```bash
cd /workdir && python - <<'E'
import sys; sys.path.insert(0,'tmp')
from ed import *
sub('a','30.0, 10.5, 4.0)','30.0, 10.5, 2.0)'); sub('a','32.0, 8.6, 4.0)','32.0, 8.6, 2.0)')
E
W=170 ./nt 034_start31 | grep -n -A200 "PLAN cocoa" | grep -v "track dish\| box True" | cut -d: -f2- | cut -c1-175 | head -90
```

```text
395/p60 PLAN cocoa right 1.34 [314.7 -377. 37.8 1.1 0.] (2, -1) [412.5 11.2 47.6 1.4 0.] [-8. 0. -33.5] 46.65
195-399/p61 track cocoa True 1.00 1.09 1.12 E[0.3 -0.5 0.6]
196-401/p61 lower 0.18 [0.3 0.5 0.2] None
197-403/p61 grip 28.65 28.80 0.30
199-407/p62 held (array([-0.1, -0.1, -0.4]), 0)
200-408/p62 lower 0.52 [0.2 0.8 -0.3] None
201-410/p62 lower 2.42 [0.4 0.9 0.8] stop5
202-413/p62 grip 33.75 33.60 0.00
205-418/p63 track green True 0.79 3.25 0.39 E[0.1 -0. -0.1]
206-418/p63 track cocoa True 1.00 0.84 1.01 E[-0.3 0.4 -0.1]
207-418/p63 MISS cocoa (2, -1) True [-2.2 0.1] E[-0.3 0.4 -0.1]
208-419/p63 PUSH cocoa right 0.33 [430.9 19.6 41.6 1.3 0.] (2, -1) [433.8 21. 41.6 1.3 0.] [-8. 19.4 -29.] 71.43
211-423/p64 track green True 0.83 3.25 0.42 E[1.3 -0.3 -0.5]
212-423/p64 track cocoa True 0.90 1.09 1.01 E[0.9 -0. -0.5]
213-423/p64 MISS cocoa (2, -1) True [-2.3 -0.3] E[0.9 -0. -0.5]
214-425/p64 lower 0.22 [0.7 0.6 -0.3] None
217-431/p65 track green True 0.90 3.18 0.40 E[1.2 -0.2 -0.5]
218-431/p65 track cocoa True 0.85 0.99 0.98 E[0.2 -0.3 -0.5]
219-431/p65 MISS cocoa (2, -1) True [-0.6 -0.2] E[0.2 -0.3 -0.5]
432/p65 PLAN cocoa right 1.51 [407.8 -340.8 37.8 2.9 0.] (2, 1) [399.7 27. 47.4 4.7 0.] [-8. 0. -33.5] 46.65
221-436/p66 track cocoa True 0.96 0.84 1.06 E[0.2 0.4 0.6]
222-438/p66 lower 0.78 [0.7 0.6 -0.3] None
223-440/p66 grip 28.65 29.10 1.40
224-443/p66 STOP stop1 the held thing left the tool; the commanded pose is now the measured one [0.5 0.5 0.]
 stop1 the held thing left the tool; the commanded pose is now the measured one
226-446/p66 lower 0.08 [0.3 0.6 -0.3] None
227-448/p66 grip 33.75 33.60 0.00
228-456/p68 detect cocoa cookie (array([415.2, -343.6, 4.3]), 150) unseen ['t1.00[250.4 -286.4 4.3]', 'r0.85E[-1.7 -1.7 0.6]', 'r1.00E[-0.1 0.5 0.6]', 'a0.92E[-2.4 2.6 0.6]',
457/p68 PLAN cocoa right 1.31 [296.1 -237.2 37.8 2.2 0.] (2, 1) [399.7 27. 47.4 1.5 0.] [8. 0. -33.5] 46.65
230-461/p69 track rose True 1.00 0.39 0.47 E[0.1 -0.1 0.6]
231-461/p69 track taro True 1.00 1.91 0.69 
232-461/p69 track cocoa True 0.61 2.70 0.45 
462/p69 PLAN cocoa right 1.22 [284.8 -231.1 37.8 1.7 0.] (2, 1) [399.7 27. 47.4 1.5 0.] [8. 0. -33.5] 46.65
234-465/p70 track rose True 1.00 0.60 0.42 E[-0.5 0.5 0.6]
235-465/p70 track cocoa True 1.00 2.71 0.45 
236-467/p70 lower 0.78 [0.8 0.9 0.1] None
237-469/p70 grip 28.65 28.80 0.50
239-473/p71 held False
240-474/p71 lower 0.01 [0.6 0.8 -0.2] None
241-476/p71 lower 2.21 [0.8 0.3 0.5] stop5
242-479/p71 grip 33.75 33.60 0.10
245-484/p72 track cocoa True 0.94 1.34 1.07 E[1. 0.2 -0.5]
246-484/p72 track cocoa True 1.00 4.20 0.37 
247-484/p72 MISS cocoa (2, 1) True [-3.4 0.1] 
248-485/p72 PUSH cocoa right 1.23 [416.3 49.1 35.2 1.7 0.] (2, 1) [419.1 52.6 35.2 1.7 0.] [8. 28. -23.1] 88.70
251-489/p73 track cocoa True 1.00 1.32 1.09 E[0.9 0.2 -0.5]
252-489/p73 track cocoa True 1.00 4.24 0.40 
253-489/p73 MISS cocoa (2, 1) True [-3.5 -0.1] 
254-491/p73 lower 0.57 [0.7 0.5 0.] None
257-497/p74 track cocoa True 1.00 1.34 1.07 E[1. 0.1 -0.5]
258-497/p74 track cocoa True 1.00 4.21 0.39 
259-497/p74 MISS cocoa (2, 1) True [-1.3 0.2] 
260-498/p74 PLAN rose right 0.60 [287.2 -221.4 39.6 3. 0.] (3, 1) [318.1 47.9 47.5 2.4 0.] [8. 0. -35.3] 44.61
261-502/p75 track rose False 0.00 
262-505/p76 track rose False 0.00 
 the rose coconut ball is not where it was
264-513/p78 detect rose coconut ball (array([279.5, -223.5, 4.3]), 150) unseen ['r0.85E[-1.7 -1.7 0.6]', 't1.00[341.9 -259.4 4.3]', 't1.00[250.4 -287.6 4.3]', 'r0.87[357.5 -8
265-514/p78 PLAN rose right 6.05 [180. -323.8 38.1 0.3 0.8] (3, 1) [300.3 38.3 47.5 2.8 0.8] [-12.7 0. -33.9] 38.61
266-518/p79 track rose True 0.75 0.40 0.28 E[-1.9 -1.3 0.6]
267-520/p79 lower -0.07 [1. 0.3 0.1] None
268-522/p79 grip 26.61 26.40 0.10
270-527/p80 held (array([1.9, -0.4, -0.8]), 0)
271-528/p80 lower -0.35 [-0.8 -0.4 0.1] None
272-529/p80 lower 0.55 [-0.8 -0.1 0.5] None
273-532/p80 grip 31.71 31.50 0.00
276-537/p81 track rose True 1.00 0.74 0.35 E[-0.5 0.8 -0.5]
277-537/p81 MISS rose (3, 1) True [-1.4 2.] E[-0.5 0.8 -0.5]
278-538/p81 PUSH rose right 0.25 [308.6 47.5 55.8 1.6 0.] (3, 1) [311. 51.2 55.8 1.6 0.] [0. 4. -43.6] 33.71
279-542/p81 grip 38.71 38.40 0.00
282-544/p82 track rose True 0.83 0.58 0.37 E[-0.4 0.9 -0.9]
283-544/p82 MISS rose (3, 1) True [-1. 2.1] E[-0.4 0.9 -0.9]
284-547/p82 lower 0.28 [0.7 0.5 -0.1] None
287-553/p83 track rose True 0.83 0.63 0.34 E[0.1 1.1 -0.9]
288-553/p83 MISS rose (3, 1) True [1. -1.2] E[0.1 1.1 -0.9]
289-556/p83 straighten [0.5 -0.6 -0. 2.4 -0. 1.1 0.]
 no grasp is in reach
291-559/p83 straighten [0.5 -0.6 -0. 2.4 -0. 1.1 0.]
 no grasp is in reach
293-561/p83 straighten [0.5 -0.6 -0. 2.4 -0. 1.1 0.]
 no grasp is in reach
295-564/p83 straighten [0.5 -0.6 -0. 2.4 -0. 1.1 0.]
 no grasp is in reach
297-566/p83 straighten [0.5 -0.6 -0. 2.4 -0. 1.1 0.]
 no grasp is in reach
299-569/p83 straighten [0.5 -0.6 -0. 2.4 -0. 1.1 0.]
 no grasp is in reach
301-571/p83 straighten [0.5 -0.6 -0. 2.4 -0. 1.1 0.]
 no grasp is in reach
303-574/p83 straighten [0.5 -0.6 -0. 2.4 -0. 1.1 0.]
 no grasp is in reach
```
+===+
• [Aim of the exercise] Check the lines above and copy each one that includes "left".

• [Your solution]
224-443/p66 STOP stop1 the held thing left the tool; the commanded pose is now the measured one [0.5 0.5 0.]
 stop1 the held thing left the tool; the commanded pose is now the measured one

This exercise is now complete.